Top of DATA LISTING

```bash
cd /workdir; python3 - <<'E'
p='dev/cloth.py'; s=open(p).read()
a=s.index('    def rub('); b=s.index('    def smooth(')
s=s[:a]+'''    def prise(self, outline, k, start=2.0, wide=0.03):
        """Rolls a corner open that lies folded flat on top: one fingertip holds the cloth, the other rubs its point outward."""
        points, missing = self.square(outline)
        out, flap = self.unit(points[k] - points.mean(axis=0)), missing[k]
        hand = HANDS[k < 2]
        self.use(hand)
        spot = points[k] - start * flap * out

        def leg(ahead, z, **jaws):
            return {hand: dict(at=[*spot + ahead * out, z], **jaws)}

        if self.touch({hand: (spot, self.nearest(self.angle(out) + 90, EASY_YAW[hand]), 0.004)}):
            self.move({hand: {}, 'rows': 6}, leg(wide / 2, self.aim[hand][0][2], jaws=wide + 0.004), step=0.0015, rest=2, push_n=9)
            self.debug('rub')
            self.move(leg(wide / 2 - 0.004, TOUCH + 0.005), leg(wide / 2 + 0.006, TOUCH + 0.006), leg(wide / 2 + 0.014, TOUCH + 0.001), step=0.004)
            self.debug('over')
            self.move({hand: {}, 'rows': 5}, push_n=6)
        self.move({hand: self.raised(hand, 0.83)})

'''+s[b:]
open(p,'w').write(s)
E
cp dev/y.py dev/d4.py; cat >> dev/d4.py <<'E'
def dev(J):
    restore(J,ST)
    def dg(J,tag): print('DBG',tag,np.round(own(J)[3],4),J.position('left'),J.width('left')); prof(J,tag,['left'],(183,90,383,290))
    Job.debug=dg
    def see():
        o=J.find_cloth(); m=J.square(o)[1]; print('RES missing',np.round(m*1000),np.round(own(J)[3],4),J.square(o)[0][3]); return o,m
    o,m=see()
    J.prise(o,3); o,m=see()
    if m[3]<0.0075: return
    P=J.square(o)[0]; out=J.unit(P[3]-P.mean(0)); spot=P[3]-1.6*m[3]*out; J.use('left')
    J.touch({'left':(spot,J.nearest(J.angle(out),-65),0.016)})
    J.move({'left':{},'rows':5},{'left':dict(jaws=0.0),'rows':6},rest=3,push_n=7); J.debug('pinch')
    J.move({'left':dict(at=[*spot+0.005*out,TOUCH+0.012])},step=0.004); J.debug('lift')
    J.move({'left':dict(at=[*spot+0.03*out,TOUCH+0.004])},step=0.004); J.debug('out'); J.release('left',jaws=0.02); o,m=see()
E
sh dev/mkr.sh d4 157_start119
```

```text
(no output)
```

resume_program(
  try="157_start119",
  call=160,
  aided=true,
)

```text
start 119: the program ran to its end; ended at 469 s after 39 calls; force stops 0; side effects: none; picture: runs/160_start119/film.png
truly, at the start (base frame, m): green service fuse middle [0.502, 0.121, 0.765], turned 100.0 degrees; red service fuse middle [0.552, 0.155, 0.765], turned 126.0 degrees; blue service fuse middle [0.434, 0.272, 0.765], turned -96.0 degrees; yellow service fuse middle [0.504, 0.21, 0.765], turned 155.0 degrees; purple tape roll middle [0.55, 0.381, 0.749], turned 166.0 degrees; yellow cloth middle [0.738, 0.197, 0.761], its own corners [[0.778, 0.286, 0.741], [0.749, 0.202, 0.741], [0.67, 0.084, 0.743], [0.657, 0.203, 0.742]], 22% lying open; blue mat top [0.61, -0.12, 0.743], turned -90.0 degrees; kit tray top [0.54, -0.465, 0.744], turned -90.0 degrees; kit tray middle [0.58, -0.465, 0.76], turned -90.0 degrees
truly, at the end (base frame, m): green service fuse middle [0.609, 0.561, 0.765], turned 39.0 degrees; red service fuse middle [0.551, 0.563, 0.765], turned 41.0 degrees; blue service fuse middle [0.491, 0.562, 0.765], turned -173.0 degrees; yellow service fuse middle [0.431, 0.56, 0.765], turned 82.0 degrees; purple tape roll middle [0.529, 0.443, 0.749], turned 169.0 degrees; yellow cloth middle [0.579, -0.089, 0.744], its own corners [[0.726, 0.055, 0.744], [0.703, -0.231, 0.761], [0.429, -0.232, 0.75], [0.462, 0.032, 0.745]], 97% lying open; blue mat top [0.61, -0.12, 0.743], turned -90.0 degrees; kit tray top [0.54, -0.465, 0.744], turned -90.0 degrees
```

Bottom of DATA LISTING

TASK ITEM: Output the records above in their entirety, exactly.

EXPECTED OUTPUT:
```bash
cd /workdir; python3 - <<'E'
p='dev/cloth.py'; s=open(p).read()
a=s.index('    def rub('); b=s.index('    def smooth(')
s=s[:a]+'''    def prise(self, outline, k, start=2.0, wide=0.03):
        """Rolls a corner open that lies folded flat on top: one fingertip holds the cloth, the other rubs its point outward."""
        points, missing = self.square(outline)
        out, flap = self.unit(points[k] - points.mean(axis=0)), missing[k]
        hand = HANDS[k < 2]
        self.use(hand)
        spot = points[k] - start * flap * out

        def leg(ahead, z, **jaws):
            return {hand: dict(at=[*spot + ahead * out, z], **jaws)}

        if self.touch({hand: (spot, self.nearest(self.angle(out) + 90, EASY_YAW[hand]), 0.004)}):
            self.move({hand: {}, 'rows': 6}, leg(wide / 2, self.aim[hand][0][2], jaws=wide + 0.004), step=0.0015, rest=2, push_n=9)
            self.debug('rub')
            self.move(leg(wide / 2 - 0.004, TOUCH + 0.005), leg(wide / 2 + 0.006, TOUCH + 0.006), leg(wide / 2 + 0.014, TOUCH + 0.001), step=0.004)
            self.debug('over')
            self.move({hand: {}, 'rows': 5}, push_n=6)
        self.move({hand: self.raised(hand, 0.83)})

'''+s[b:]
open(p,'w').write(s)
E
cp dev/y.py dev/d4.py; cat >> dev/d4.py <<'E'
def dev(J):
    restore(J,ST)
    def dg(J,tag): print('DBG',tag,np.round(own(J)[3],4),J.position('left'),J.width('left')); prof(J,tag,['left'],(183,90,383,290))
    Job.debug=dg
    def see():
        o=J.find_cloth(); m=J.square(o)[1]; print('RES missing',np.round(m*1000),np.round(own(J)[3],4),J.square(o)[0][3]); return o,m
    o,m=see()
    J.prise(o,3); o,m=see()
    if m[3]<0.0075: return
    P=J.square(o)[0]; out=J.unit(P[3]-P.mean(0)); spot=P[3]-1.6*m[3]*out; J.use('left')
    J.touch({'left':(spot,J.nearest(J.angle(out),-65),0.016)})
    J.move({'left':{},'rows':5},{'left':dict(jaws=0.0),'rows':6},rest=3,push_n=7); J.debug('pinch')
    J.move({'left':dict(at=[*spot+0.005*out,TOUCH+0.012])},step=0.004); J.debug('lift')
    J.move({'left':dict(at=[*spot+0.03*out,TOUCH+0.004])},step=0.004); J.debug('out'); J.release('left',jaws=0.02); o,m=see()
E
sh dev/mkr.sh d4 157_start119
```

```text
(no output)
```

resume_program(
  try="157_start119",
  call=160,
  aided=true,
)

```text
start 119: the program ran to its end; ended at 469 s after 39 calls; force stops 0; side effects: none; picture: runs/160_start119/film.png
truly, at the start (base frame, m): green service fuse middle [0.502, 0.121, 0.765], turned 100.0 degrees; red service fuse middle [0.552, 0.155, 0.765], turned 126.0 degrees; blue service fuse middle [0.434, 0.272, 0.765], turned -96.0 degrees; yellow service fuse middle [0.504, 0.21, 0.765], turned 155.0 degrees; purple tape roll middle [0.55, 0.381, 0.749], turned 166.0 degrees; yellow cloth middle [0.738, 0.197, 0.761], its own corners [[0.778, 0.286, 0.741], [0.749, 0.202, 0.741], [0.67, 0.084, 0.743], [0.657, 0.203, 0.742]], 22% lying open; blue mat top [0.61, -0.12, 0.743], turned -90.0 degrees; kit tray top [0.54, -0.465, 0.744], turned -90.0 degrees; kit tray middle [0.58, -0.465, 0.76], turned -90.0 degrees
truly, at the end (base frame, m): green service fuse middle [0.609, 0.561, 0.765], turned 39.0 degrees; red service fuse middle [0.551, 0.563, 0.765], turned 41.0 degrees; blue service fuse middle [0.491, 0.562, 0.765], turned -173.0 degrees; yellow service fuse middle [0.431, 0.56, 0.765], turned 82.0 degrees; purple tape roll middle [0.529, 0.443, 0.749], turned 169.0 degrees; yellow cloth middle [0.579, -0.089, 0.744], its own corners [[0.726, 0.055, 0.744], [0.703, -0.231, 0.761], [0.429, -0.232, 0.75], [0.462, 0.032, 0.745]], 97% lying open; blue mat top [0.61, -0.12, 0.743], turned -90.0 degrees; kit tray top [0.54, -0.465, 0.744], turned -90.0 degrees
```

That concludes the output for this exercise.